Gila Seidl, in: Angeklagt ist Deutschland – Ein Justizskandal, Seite 436.

Eine solche direkte Beteiligung der Bürger an der Rechtsprechung würde die Formel „Im Namen des Volkes“ erst zur vollen Geltung bringen. Außerdem ist eine derartige Kontrolle der Berufsrichter durch eine direkte Beteiligung der Bürger an der Rechtsprechung dringend geboten, um die gravierenden Missstände in der Justiz wirkungsvoll beseitigen zu können. Denn …

„Unentwegt wird im Zivilprozess … von den Gerichten fahrlässig bis vorsätzlich gegen zwingende einfachrechtliche Vorschriften und gegen die Grundrechte verstoßen. … Die einzigen Juristen, die sanktionslos die Gesetze verletzen dürfen, sind die Richter! Wenn aber die Rechtsunterworfenen richterliche Fehlurteile und richterliche Pflichtverletzungen ersatzlos tragen müssen, dann sind die Kriterien eines Rechtsstaates nicht mehr erfüllt. Und so bleibt am Ende die Erkenntnis: Ein Rechtsstaat, wie er den Verfassern des Grundgesetzes vorgeschwebt hat, den haben wir nicht, und wir entfernen uns ständig weiter von diesem Ideal.
(Dr. Egon Schneider, ehemaliger Richter am OLG Köln, in: „Der Niedergang des Rechtsstaates“ Festschrift für Christian Richter II „Verstehen und Widerstehen“, 26. September 2006).
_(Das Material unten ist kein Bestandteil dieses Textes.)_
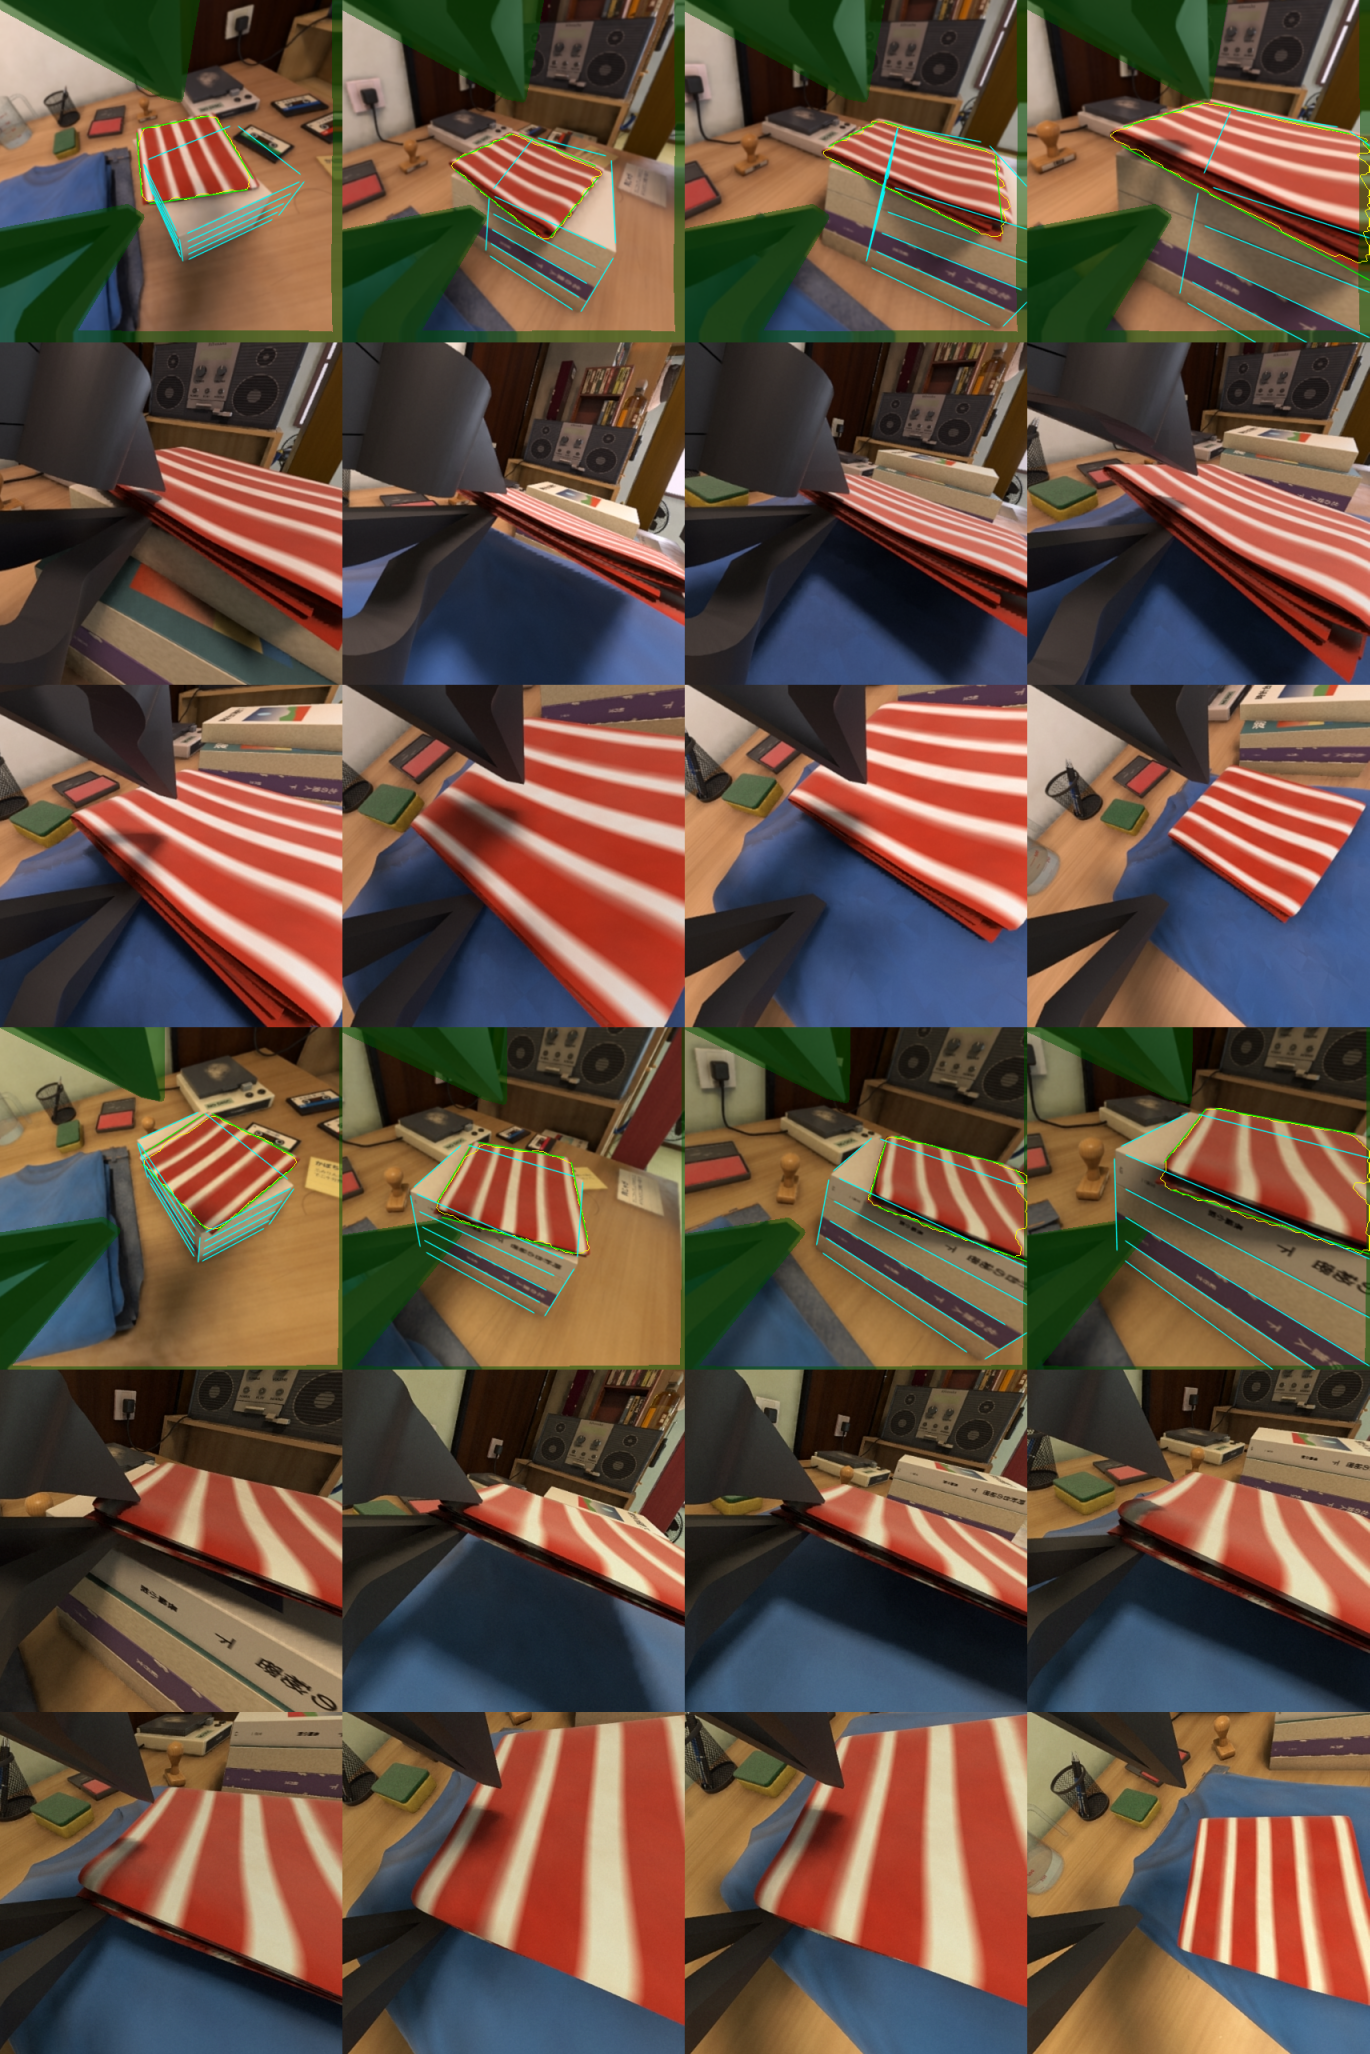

Dass die Bundesrepublik Deutschland kein Rechtsstaat ist, sondern ein Unrechtsstaat, in dem die Bundesregierung sogar unwahr gegenüber dem Europäischen Gerichtshof für Menschenrechte vorträgt, um eine Menschenrechtsverletzung durch die deutsche Justiz zu vertuschen, habe ich in einer inzwischen 27 Jahre andauernden gerichtlichen Auseinandersetzung erfahren müssen. Nicht ein einziges Urteil in den von mir geführten Gerichtsverfahren ist ohne Verletzung der Verfahrensregeln der Zivilprozessordnung und ohne Verletzung meiner verfassungsmäßigen Verfahrensgrundrechte ergangen.